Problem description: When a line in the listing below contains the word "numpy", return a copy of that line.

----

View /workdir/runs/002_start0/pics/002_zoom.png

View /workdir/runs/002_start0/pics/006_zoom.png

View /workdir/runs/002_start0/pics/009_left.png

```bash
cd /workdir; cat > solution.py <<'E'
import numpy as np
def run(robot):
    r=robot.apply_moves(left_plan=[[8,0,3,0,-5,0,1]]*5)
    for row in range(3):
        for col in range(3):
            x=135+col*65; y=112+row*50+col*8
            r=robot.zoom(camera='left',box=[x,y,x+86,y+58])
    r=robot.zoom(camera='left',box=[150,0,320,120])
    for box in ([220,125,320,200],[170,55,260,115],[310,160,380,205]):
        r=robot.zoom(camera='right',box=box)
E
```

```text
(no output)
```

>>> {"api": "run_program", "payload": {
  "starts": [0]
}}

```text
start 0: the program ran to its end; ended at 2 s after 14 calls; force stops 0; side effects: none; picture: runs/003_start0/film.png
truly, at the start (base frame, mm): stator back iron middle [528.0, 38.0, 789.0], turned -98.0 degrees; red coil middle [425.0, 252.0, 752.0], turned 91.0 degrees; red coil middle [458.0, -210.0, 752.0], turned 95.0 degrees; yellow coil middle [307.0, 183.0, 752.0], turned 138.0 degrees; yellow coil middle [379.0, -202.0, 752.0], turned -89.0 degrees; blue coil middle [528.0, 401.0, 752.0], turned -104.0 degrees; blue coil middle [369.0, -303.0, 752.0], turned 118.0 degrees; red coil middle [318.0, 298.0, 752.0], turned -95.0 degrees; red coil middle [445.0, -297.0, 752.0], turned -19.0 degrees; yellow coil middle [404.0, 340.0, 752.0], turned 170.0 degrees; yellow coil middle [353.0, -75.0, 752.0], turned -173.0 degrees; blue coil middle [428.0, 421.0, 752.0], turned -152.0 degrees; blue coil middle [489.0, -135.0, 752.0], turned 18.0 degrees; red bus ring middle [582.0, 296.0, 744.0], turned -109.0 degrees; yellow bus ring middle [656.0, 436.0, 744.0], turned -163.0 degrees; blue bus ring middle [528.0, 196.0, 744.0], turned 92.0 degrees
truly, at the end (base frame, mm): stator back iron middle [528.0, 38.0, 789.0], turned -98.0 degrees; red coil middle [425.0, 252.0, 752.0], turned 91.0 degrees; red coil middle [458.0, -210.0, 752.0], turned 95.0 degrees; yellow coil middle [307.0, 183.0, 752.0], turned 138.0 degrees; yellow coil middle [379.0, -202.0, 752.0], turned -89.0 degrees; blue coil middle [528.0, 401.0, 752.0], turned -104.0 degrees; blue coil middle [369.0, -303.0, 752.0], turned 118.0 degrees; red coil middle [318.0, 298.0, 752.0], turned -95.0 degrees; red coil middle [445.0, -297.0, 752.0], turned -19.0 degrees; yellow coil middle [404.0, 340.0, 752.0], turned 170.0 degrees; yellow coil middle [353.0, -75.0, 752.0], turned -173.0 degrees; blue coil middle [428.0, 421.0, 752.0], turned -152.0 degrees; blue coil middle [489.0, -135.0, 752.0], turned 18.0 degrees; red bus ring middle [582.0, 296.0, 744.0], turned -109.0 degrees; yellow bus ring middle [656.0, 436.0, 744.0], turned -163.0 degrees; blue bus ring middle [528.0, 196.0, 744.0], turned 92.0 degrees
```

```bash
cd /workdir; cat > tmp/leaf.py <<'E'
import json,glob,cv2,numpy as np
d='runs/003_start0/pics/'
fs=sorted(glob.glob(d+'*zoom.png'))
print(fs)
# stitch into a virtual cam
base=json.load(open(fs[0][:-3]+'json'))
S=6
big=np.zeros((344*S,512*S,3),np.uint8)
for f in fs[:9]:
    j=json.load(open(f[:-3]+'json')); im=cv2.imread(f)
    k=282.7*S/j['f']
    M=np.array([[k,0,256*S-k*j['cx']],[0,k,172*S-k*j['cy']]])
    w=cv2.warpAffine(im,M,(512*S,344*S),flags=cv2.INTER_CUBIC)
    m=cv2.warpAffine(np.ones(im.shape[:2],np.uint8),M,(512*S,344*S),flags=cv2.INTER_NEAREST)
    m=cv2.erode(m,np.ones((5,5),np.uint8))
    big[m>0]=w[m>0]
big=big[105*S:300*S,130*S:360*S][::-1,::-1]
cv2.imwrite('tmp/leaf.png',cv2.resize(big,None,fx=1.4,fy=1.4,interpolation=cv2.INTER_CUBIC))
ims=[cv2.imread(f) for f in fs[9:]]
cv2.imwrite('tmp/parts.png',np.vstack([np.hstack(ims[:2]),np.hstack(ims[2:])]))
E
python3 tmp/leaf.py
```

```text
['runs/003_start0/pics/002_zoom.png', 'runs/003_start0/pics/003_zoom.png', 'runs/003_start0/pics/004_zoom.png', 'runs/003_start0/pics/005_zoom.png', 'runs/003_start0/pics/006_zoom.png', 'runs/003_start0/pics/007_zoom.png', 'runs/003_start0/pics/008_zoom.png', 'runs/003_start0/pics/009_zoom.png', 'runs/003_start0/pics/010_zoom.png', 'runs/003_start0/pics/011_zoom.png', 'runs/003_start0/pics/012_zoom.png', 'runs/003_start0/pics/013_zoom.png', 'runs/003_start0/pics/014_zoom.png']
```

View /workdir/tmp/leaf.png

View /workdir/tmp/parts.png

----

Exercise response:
import numpy as np
import json,glob,cv2,numpy as np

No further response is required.